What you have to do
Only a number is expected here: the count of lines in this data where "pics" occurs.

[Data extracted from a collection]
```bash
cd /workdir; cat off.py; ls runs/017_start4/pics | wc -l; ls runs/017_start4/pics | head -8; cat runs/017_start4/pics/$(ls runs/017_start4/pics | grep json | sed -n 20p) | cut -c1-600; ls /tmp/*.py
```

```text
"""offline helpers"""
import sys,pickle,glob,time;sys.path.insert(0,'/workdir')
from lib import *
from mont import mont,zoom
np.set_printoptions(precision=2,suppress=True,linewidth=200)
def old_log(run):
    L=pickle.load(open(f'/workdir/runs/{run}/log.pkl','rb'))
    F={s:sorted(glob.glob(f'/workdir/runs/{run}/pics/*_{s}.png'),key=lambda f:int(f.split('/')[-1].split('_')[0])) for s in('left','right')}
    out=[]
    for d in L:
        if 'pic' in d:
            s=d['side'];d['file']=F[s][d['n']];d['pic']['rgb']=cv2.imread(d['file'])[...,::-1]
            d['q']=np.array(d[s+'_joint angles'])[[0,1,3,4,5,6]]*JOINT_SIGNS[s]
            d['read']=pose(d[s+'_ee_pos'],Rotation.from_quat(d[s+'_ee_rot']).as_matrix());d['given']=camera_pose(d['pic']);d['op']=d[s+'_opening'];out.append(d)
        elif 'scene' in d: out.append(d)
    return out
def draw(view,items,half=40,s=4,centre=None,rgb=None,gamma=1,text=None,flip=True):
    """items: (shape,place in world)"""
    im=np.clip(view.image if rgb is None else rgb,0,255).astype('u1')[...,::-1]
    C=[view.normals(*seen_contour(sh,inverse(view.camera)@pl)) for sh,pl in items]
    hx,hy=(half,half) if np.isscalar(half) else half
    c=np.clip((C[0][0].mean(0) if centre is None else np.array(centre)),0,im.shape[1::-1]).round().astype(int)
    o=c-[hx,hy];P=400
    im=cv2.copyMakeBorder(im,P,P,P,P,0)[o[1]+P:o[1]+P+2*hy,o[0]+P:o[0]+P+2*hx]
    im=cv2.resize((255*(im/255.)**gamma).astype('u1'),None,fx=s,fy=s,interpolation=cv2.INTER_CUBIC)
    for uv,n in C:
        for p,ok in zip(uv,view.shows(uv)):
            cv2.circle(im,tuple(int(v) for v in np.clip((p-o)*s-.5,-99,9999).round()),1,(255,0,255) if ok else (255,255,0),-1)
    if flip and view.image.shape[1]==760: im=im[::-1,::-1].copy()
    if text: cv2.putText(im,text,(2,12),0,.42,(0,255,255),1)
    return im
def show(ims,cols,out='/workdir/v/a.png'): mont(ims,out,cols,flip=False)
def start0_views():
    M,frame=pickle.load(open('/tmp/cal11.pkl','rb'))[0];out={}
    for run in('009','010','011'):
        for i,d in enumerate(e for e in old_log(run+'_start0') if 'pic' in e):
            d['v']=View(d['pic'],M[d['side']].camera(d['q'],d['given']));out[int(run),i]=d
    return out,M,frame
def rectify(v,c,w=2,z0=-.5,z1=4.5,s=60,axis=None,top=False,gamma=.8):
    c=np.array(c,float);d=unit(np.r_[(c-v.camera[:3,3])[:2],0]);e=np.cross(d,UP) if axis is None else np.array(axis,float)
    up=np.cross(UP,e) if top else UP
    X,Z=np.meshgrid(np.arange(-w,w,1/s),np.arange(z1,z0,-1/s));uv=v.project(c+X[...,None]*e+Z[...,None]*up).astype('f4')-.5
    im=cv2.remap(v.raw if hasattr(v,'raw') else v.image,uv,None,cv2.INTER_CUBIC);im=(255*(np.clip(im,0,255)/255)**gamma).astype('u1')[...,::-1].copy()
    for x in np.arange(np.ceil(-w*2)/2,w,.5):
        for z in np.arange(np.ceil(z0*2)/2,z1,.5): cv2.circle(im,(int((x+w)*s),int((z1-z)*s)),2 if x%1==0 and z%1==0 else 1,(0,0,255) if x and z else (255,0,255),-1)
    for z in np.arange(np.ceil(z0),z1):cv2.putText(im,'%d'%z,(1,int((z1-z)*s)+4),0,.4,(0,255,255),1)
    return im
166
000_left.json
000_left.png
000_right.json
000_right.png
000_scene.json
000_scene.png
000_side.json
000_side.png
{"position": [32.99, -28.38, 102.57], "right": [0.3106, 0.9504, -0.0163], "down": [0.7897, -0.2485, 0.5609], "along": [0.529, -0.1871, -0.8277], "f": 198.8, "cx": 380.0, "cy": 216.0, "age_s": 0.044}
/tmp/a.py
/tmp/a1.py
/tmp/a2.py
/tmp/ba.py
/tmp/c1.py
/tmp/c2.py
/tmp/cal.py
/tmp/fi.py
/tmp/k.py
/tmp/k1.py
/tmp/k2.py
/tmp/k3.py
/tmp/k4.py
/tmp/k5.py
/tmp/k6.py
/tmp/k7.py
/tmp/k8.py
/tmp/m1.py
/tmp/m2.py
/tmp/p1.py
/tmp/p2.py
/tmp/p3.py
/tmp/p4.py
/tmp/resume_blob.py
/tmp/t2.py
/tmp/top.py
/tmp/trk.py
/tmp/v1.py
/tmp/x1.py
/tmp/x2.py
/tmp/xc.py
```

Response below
2